Perhaps the most salient fact, however, is that these so-called reforms are unnecessary. The historical evidence is clear that societies that rely more on individuals, families, entrepreneurs, and businesses to make bottom-up decisions rather than governments (top-down), enjoy higher standards of living, improved quality of life, greater social progress, better environments, and interestingly more peaceful societies—the stated goals of stakeholder capitalism and ESG.

The idea that businesses ignore the communities where they operate or fail to treat their employees fairly seemingly ignores the real world around us. Consider how many local sporting, cultural and youth events are sponsored by local businesses. Or think about the lengths that businesses go to retain and attract workers.
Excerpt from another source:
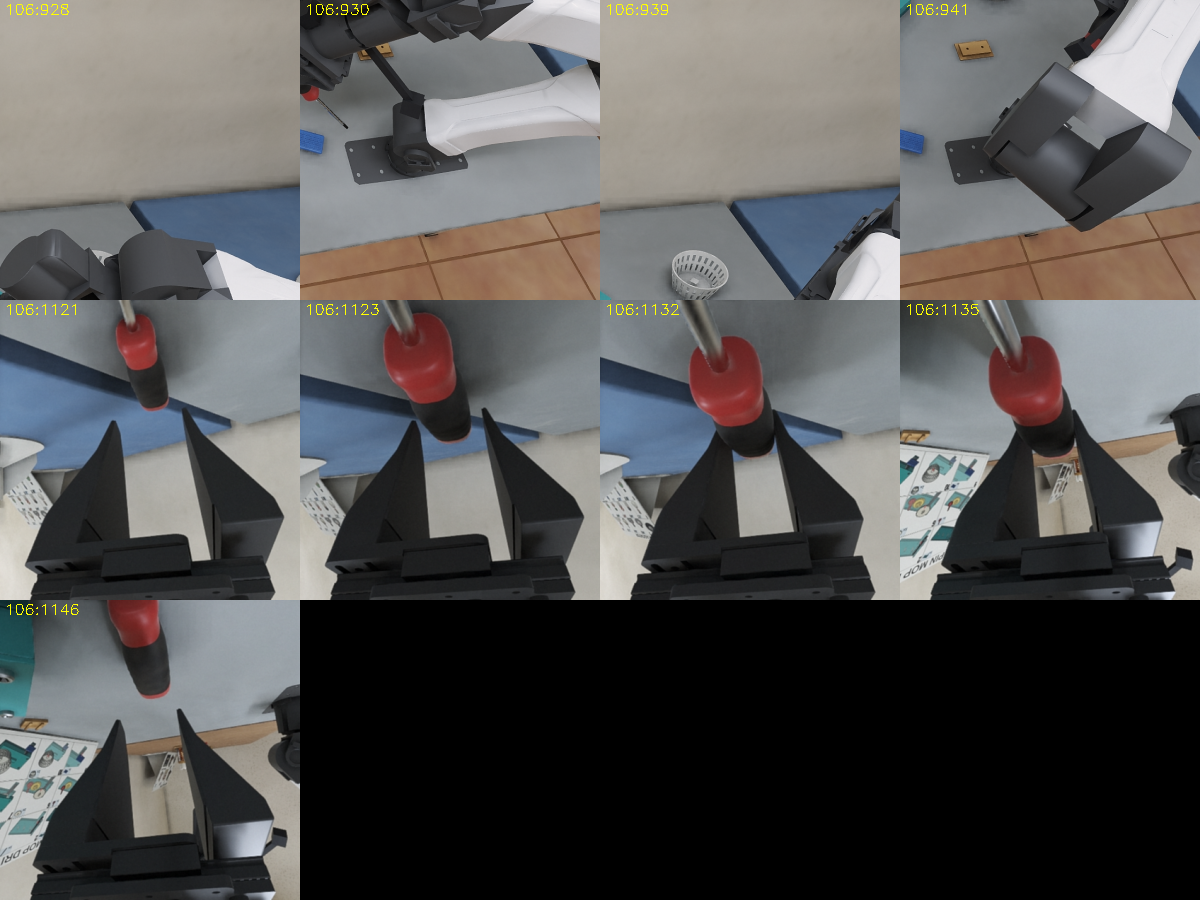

Finally, this push for greater spending by businesses on non-business-related priorities occurs while business investment in Canada is collapsing. A number of prominent economists including the governor of the Bank of Canada have noted that economic recovery and rising living standards cannot sustainably occur without increased business investment.

Business investment (excluding residential housing) declined by 4.0 percent between 2015 and 2019 (before the COVID recession) compared to an increase of 30.8 percent between 2004 and 2008, the equivalent period before the last recession. Investment in only factories, plants, machinery, and equipment declined by 6.5 percent (2015 to 2019) compared to an increase of 33.9 percent (2004 to 2008). As prominent economist Jack Mintz recently argued, recovering and improving business investment should be the single priority of the federal government and yet it wasn’t even mentioned in the recent throne speech. 

It’s within this context that advocates for stakeholder capitalism and ESG want businesses to reallocate increasing amounts of resources to activities unrelated to improving profitability, thereby further discouraging business investment. Again, contrary to the rhetoric, there’s an opportunity cost when firms divert resources to unprofitable activities. If these ideas were actually good for profits, firms would undertake them voluntarily.

There’s little evidence this new brand of top-down socialism, whatever its label, will result in better economic and social outcomes. Indeed, the answer to many of society’s current problems is less, not more, government. We should rely more, not less, on individuals, families, entrepreneurs, and businesses to direct the resources of society. History is clear—when we do, we achieve many of the goals espoused by today’s reformers, but with the benefit of a prosperous economy.